Femme à sa toilette de Berthe Morisot : focus sur un chef-d’oeuvre

Femme à sa toilette de Berthe Morisot : focus sur un chef-d’oeuvre
Berthe Morisot, Femme à sa Toilette, 1875-1880, huile sur toile, 60,3 x 80,4 cm, Chicago, Art Institute of Chicago © Art Institute of Chicago

Impressionniste de la première heure, Berthe Morisot (1841-1895) fut particulièrement attentive à la figure humaine et explora mieux qu'aucun autre l'inachèvement de la peinture. À l'occasion de la grande rétrospective que lui consacre le musée d'Orsay, découvrez l'une de ses œuvres les plus émouvantes : « Femme à sa toilette ».

Présentée lors de la deuxième exposition impressionniste à la galerie Paul Durand-Ruel en 1876, Femme à sa toilette condense, aux yeux des critiques du temps, les traits stylistiques qui placent Berthe Morisot parmi les figures majeures du mouvement, en même temps qu’ils induiront sa réception à plus long terme.

« Sexe faible » et peinture

Depuis la controverse qui a opposé, dès le XVIe siècle et même auparavant, partisans du dessin et partisans du coloris, la construction idéologique du masculin et du féminin a profondément déterminé la critique et l’histoire de l’art. Mais plus encore, réservant aux hommes l’apanage de l’esprit, elle a confiné les rares femmes qui s’aventuraient à pratiquer la peinture dans la sphère étroite qui convenait à la « faiblesse » de leur sexe. Et l’appréciation de leur style, quand elles parvenaient à s’émanciper du dilettantisme et de l’amateurisme, aux qualités « naturelles » de leur genre. Spontanéité, charme, grâce, délicatesse, fraîcheur, subtilité, raffinement, sensation, émotion : cette symphonie en blanc et gris d’une femme devant son miroir, dirigée d’une brosse alerte, a en effet été perçue durablement comme l’expression même d’un art « féminin » qui semble s’affirmer ici autant dans sa manière que dans son sujet.

Berthe Morisot, Femme à sa Toilette, 1875-1880, huile sur toile, 60,3 x 80,4 cm, Chicago, Art Institute of Chicago © Art Institute of Chicago

Berthe Morisot, Femme à sa Toilette, 1875-1880, huile sur toile, 60,3 x 80,4 cm, Chicago, Art Institute of Chicago © Art Institute of Chicago

L’impressionnisme : une féminisation de l’art de peindre ?

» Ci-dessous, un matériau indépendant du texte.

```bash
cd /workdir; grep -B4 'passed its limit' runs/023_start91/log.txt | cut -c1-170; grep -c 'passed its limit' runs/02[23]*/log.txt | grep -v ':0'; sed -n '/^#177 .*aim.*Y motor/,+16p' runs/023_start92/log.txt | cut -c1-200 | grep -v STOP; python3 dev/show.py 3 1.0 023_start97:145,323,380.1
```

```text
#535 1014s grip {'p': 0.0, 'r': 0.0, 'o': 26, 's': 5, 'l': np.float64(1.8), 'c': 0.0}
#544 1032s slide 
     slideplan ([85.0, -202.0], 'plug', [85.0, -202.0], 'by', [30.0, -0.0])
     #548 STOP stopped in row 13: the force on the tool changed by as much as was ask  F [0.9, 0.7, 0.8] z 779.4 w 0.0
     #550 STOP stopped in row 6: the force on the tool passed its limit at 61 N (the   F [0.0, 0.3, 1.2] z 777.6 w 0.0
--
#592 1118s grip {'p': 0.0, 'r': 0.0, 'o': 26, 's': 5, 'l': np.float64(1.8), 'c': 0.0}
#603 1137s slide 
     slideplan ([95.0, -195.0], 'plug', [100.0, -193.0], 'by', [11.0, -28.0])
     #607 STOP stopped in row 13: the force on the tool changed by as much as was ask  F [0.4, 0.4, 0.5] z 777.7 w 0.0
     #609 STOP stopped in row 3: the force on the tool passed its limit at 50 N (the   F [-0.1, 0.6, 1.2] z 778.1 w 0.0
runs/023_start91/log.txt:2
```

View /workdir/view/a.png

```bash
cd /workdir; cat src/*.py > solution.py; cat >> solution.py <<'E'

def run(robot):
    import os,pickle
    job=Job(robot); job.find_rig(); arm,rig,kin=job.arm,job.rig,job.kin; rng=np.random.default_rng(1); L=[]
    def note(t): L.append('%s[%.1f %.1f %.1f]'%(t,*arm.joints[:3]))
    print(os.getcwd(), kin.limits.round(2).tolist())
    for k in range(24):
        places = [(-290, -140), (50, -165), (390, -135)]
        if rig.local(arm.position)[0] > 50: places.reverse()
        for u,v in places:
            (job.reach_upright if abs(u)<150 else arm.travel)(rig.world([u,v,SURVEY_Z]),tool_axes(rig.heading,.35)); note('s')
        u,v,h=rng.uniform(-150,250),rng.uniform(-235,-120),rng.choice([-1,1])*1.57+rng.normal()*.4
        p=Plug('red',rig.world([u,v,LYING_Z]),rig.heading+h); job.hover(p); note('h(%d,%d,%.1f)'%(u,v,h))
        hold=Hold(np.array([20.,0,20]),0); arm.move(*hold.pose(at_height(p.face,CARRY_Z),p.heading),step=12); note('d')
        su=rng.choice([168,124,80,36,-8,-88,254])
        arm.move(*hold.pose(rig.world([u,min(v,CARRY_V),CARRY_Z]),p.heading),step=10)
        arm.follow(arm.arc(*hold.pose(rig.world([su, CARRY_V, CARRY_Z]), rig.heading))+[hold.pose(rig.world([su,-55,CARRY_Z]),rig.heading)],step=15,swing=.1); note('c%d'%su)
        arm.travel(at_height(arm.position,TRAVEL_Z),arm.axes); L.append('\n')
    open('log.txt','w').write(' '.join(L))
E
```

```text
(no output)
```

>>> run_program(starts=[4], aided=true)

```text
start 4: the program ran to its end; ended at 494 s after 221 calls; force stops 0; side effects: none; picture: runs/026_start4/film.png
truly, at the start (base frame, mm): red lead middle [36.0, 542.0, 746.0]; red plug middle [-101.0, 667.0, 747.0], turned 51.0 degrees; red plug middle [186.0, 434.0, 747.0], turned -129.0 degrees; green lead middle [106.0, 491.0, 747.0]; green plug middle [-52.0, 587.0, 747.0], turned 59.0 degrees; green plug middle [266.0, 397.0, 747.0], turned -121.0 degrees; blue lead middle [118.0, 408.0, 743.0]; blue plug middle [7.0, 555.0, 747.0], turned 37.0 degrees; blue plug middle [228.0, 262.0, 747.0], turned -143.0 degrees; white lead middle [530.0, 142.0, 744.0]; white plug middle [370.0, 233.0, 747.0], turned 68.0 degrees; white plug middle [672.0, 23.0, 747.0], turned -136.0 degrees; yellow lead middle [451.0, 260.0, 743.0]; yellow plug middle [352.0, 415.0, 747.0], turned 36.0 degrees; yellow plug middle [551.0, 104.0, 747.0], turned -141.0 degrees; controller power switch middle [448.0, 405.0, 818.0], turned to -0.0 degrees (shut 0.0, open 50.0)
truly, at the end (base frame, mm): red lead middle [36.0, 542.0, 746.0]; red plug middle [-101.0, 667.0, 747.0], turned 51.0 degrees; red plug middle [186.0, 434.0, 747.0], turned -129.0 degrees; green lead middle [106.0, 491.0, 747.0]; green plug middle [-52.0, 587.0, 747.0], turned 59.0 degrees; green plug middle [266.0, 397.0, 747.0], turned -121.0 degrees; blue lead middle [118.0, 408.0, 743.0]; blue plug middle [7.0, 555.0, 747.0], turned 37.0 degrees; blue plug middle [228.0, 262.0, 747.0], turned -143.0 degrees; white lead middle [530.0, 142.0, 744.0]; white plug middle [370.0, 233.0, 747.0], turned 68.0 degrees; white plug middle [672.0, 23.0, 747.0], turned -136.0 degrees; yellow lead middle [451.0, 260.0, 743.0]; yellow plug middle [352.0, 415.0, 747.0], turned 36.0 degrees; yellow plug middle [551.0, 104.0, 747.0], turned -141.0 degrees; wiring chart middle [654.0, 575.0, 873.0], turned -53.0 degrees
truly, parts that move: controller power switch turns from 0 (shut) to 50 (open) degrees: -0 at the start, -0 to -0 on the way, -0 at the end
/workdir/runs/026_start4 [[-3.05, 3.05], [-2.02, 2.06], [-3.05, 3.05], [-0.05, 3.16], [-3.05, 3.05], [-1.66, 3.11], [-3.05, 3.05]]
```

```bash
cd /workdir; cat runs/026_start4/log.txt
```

Privilégiant la construction par la couleur et la lumière plutôt que par la ligne, l’expression de la sensation et de l’impression visuelle plutôt que le dessein conceptuel, une vision unifiée plutôt que la hiérarchisation de la figure et de l’arrière-plan, l’impressionnisme semble lui-même relever d’une « féminisation » de l’art de peindre ; cela explique en partie le rejet dont il eut à pâtir. Mais Berthe Morisot, déterminée à s’affirmer en peintre, et en peintre qui vend ses œuvres, a su développer une stratégie capable de transcender ces a priori.

Berthe Morisot, Autoportrait, 1885, huile sur toile, 61 x 50 cm, Paris, musée Marmottan Monet.

Berthe Morisot, Autoportrait, 1885, huile sur toile, 61 x 50 cm, Paris, musée Marmottan Monet ©Bridgeman Images

L’art moderne de Morisot

S’emparant d’un sujet à la mode, la Parisienne, bourgeoise, mondaine et élégante, s’accordant par sa touche mobile, proche de l’esquisse, comme par sa palette claire et brillante, à l’engouement de son temps pour la peinture du XVIIIe siècle et particulièrement le rococo, elle s’impose sur la scène artistique sans enfreindre les limites de la sphère intime qui conviennent à son sexe, mais sans céder non plus au sentimentalisme pittoresque ou au voyeurisme. Dans l’espace incertain d’une chambre ou d’un boudoir, elle a su donner le champ libre à cette « nouvelle peinture » que le critique Duranty appelait de ses vœux dans son essai manifeste de l’impressionnisme paru en 1876.